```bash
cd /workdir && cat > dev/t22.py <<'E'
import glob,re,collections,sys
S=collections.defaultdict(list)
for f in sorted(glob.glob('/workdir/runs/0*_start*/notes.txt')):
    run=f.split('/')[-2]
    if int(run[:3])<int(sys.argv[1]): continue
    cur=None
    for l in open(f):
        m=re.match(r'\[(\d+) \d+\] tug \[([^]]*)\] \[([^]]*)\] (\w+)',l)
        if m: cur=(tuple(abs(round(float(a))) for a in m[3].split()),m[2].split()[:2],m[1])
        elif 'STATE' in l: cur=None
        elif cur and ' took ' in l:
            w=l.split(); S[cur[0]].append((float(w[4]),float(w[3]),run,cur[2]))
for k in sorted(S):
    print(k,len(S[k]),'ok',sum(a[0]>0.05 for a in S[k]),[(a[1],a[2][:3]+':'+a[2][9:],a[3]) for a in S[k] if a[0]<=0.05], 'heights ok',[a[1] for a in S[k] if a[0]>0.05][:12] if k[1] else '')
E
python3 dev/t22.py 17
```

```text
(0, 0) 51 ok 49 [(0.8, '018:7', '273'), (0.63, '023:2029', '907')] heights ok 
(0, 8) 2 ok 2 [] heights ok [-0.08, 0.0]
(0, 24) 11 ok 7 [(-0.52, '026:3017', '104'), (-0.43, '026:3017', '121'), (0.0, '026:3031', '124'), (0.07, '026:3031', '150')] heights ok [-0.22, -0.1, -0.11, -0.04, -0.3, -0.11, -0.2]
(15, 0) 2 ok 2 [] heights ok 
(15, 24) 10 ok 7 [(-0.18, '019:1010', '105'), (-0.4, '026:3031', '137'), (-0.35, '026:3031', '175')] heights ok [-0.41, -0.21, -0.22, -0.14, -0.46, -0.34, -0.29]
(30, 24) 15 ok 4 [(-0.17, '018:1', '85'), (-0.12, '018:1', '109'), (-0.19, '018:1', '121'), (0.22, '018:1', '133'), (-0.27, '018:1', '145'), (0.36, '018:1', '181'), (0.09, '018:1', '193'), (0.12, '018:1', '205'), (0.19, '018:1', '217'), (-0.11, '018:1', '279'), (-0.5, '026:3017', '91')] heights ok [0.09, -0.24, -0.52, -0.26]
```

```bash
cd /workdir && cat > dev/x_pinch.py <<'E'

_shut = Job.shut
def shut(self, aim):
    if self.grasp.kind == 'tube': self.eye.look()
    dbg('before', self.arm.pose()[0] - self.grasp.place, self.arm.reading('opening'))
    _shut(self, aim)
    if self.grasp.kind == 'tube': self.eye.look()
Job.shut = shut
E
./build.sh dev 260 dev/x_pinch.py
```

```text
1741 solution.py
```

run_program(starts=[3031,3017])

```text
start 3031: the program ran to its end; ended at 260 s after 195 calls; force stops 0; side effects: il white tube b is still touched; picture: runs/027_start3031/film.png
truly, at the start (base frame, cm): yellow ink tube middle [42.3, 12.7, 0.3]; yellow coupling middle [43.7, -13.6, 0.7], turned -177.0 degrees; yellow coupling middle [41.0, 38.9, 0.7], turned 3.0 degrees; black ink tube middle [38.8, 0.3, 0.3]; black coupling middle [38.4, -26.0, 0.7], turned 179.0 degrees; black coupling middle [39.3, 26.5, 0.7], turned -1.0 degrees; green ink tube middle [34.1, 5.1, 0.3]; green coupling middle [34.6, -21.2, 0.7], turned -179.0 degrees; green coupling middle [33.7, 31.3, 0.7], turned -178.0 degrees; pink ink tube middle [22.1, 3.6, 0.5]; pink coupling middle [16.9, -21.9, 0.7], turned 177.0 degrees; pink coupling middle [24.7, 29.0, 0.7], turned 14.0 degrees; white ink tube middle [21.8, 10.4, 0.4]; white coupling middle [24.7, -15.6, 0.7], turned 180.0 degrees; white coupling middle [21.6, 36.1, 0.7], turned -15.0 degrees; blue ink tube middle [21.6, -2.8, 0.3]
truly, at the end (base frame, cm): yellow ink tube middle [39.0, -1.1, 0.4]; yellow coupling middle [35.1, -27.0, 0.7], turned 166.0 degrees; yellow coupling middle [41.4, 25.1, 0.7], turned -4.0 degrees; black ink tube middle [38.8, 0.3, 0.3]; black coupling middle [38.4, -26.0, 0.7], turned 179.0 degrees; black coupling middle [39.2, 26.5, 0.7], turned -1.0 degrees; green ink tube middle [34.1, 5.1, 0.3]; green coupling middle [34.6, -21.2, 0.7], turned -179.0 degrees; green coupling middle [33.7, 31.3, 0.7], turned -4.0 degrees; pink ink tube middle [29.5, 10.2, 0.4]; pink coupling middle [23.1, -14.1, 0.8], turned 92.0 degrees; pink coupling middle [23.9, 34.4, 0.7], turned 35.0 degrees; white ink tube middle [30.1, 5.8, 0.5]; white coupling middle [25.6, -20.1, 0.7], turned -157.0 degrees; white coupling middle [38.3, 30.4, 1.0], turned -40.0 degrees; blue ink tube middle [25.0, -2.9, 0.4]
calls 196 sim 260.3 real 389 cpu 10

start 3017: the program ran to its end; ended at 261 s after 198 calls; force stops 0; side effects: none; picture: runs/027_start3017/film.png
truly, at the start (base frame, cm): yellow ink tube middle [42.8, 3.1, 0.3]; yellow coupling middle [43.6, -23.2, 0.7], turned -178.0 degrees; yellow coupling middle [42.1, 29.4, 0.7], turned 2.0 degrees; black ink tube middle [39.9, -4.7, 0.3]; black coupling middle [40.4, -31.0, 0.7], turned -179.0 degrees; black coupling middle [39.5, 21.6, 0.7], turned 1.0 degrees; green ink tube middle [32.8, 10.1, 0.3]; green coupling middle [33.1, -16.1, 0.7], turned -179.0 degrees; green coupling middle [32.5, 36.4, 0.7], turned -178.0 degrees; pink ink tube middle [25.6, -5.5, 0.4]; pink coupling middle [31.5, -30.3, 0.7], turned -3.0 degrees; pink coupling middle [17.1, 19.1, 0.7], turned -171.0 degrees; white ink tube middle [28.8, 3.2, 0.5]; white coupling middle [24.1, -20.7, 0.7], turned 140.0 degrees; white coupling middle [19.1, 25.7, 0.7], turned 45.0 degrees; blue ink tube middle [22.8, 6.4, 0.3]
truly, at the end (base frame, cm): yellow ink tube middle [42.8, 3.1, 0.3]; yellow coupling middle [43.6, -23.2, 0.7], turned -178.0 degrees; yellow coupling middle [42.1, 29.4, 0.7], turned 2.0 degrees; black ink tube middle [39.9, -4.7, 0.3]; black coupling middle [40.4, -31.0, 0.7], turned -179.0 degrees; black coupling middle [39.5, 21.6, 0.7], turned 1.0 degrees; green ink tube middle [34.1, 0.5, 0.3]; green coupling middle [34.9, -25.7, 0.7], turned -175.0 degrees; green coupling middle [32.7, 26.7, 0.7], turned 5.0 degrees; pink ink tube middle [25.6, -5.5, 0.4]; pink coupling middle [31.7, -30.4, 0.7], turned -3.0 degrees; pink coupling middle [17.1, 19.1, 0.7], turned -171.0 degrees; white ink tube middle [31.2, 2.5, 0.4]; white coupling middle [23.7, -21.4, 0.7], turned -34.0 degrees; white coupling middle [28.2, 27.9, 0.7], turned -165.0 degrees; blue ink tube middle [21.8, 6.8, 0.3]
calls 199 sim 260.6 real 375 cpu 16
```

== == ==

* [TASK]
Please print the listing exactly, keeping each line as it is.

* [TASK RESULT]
```bash
cd /workdir && cat > dev/t22.py <<'E'
import glob,re,collections,sys
S=collections.defaultdict(list)
for f in sorted(glob.glob('/workdir/runs/0*_start*/notes.txt')):
    run=f.split('/')[-2]
    if int(run[:3])<int(sys.argv[1]): continue
    cur=None
    for l in open(f):
        m=re.match(r'\[(\d+) \d+\] tug \[([^]]*)\] \[([^]]*)\] (\w+)',l)
        if m: cur=(tuple(abs(round(float(a))) for a in m[3].split()),m[2].split()[:2],m[1])
        elif 'STATE' in l: cur=None
        elif cur and ' took ' in l:
            w=l.split(); S[cur[0]].append((float(w[4]),float(w[3]),run,cur[2]))
for k in sorted(S):
    print(k,len(S[k]),'ok',sum(a[0]>0.05 for a in S[k]),[(a[1],a[2][:3]+':'+a[2][9:],a[3]) for a in S[k] if a[0]<=0.05], 'heights ok',[a[1] for a in S[k] if a[0]>0.05][:12] if k[1] else '')
E
python3 dev/t22.py 17
```

```text
(0, 0) 51 ok 49 [(0.8, '018:7', '273'), (0.63, '023:2029', '907')] heights ok 
(0, 8) 2 ok 2 [] heights ok [-0.08, 0.0]
(0, 24) 11 ok 7 [(-0.52, '026:3017', '104'), (-0.43, '026:3017', '121'), (0.0, '026:3031', '124'), (0.07, '026:3031', '150')] heights ok [-0.22, -0.1, -0.11, -0.04, -0.3, -0.11, -0.2]
(15, 0) 2 ok 2 [] heights ok 
(15, 24) 10 ok 7 [(-0.18, '019:1010', '105'), (-0.4, '026:3031', '137'), (-0.35, '026:3031', '175')] heights ok [-0.41, -0.21, -0.22, -0.14, -0.46, -0.34, -0.29]
(30, 24) 15 ok 4 [(-0.17, '018:1', '85'), (-0.12, '018:1', '109'), (-0.19, '018:1', '121'), (0.22, '018:1', '133'), (-0.27, '018:1', '145'), (0.36, '018:1', '181'), (0.09, '018:1', '193'), (0.12, '018:1', '205'), (0.19, '018:1', '217'), (-0.11, '018:1', '279'), (-0.5, '026:3017', '91')] heights ok [0.09, -0.24, -0.52, -0.26]
```

```bash
cd /workdir && cat > dev/x_pinch.py <<'E'

_shut = Job.shut
def shut(self, aim):
    if self.grasp.kind == 'tube': self.eye.look()
    dbg('before', self.arm.pose()[0] - self.grasp.place, self.arm.reading('opening'))
    _shut(self, aim)
    if self.grasp.kind == 'tube': self.eye.look()
Job.shut = shut
E
./build.sh dev 260 dev/x_pinch.py
```

```text
1741 solution.py
```

run_program(starts=[3031,3017])

```text
start 3031: the program ran to its end; ended at 260 s after 195 calls; force stops 0; side effects: il white tube b is still touched; picture: runs/027_start3031/film.png
truly, at the start (base frame, cm): yellow ink tube middle [42.3, 12.7, 0.3]; yellow coupling middle [43.7, -13.6, 0.7], turned -177.0 degrees; yellow coupling middle [41.0, 38.9, 0.7], turned 3.0 degrees; black ink tube middle [38.8, 0.3, 0.3]; black coupling middle [38.4, -26.0, 0.7], turned 179.0 degrees; black coupling middle [39.3, 26.5, 0.7], turned -1.0 degrees; green ink tube middle [34.1, 5.1, 0.3]; green coupling middle [34.6, -21.2, 0.7], turned -179.0 degrees; green coupling middle [33.7, 31.3, 0.7], turned -178.0 degrees; pink ink tube middle [22.1, 3.6, 0.5]; pink coupling middle [16.9, -21.9, 0.7], turned 177.0 degrees; pink coupling middle [24.7, 29.0, 0.7], turned 14.0 degrees; white ink tube middle [21.8, 10.4, 0.4]; white coupling middle [24.7, -15.6, 0.7], turned 180.0 degrees; white coupling middle [21.6, 36.1, 0.7], turned -15.0 degrees; blue ink tube middle [21.6, -2.8, 0.3]
truly, at the end (base frame, cm): yellow ink tube middle [39.0, -1.1, 0.4]; yellow coupling middle [35.1, -27.0, 0.7], turned 166.0 degrees; yellow coupling middle [41.4, 25.1, 0.7], turned -4.0 degrees; black ink tube middle [38.8, 0.3, 0.3]; black coupling middle [38.4, -26.0, 0.7], turned 179.0 degrees; black coupling middle [39.2, 26.5, 0.7], turned -1.0 degrees; green ink tube middle [34.1, 5.1, 0.3]; green coupling middle [34.6, -21.2, 0.7], turned -179.0 degrees; green coupling middle [33.7, 31.3, 0.7], turned -4.0 degrees; pink ink tube middle [29.5, 10.2, 0.4]; pink coupling middle [23.1, -14.1, 0.8], turned 92.0 degrees; pink coupling middle [23.9, 34.4, 0.7], turned 35.0 degrees; white ink tube middle [30.1, 5.8, 0.5]; white coupling middle [25.6, -20.1, 0.7], turned -157.0 degrees; white coupling middle [38.3, 30.4, 1.0], turned -40.0 degrees; blue ink tube middle [25.0, -2.9, 0.4]
calls 196 sim 260.3 real 389 cpu 10

start 3017: the program ran to its end; ended at 261 s after 198 calls; force stops 0; side effects: none; picture: runs/027_start3017/film.png
truly, at the start (base frame, cm): yellow ink tube middle [42.8, 3.1, 0.3]; yellow coupling middle [43.6, -23.2, 0.7], turned -178.0 degrees; yellow coupling middle [42.1, 29.4, 0.7], turned 2.0 degrees; black ink tube middle [39.9, -4.7, 0.3]; black coupling middle [40.4, -31.0, 0.7], turned -179.0 degrees; black coupling middle [39.5, 21.6, 0.7], turned 1.0 degrees; green ink tube middle [32.8, 10.1, 0.3]; green coupling middle [33.1, -16.1, 0.7], turned -179.0 degrees; green coupling middle [32.5, 36.4, 0.7], turned -178.0 degrees; pink ink tube middle [25.6, -5.5, 0.4]; pink coupling middle [31.5, -30.3, 0.7], turned -3.0 degrees; pink coupling middle [17.1, 19.1, 0.7], turned -171.0 degrees; white ink tube middle [28.8, 3.2, 0.5]; white coupling middle [24.1, -20.7, 0.7], turned 140.0 degrees; white coupling middle [19.1, 25.7, 0.7], turned 45.0 degrees; blue ink tube middle [22.8, 6.4, 0.3]
truly, at the end (base frame, cm): yellow ink tube middle [42.8, 3.1, 0.3]; yellow coupling middle [43.6, -23.2, 0.7], turned -178.0 degrees; yellow coupling middle [42.1, 29.4, 0.7], turned 2.0 degrees; black ink tube middle [39.9, -4.7, 0.3]; black coupling middle [40.4, -31.0, 0.7], turned -179.0 degrees; black coupling middle [39.5, 21.6, 0.7], turned 1.0 degrees; green ink tube middle [34.1, 0.5, 0.3]; green coupling middle [34.9, -25.7, 0.7], turned -175.0 degrees; green coupling middle [32.7, 26.7, 0.7], turned 5.0 degrees; pink ink tube middle [25.6, -5.5, 0.4]; pink coupling middle [31.7, -30.4, 0.7], turned -3.0 degrees; pink coupling middle [17.1, 19.1, 0.7], turned -171.0 degrees; white ink tube middle [31.2, 2.5, 0.4]; white coupling middle [23.7, -21.4, 0.7], turned -34.0 degrees; white coupling middle [28.2, 27.9, 0.7], turned -165.0 degrees; blue ink tube middle [21.8, 6.8, 0.3]
calls 199 sim 260.6 real 375 cpu 16
```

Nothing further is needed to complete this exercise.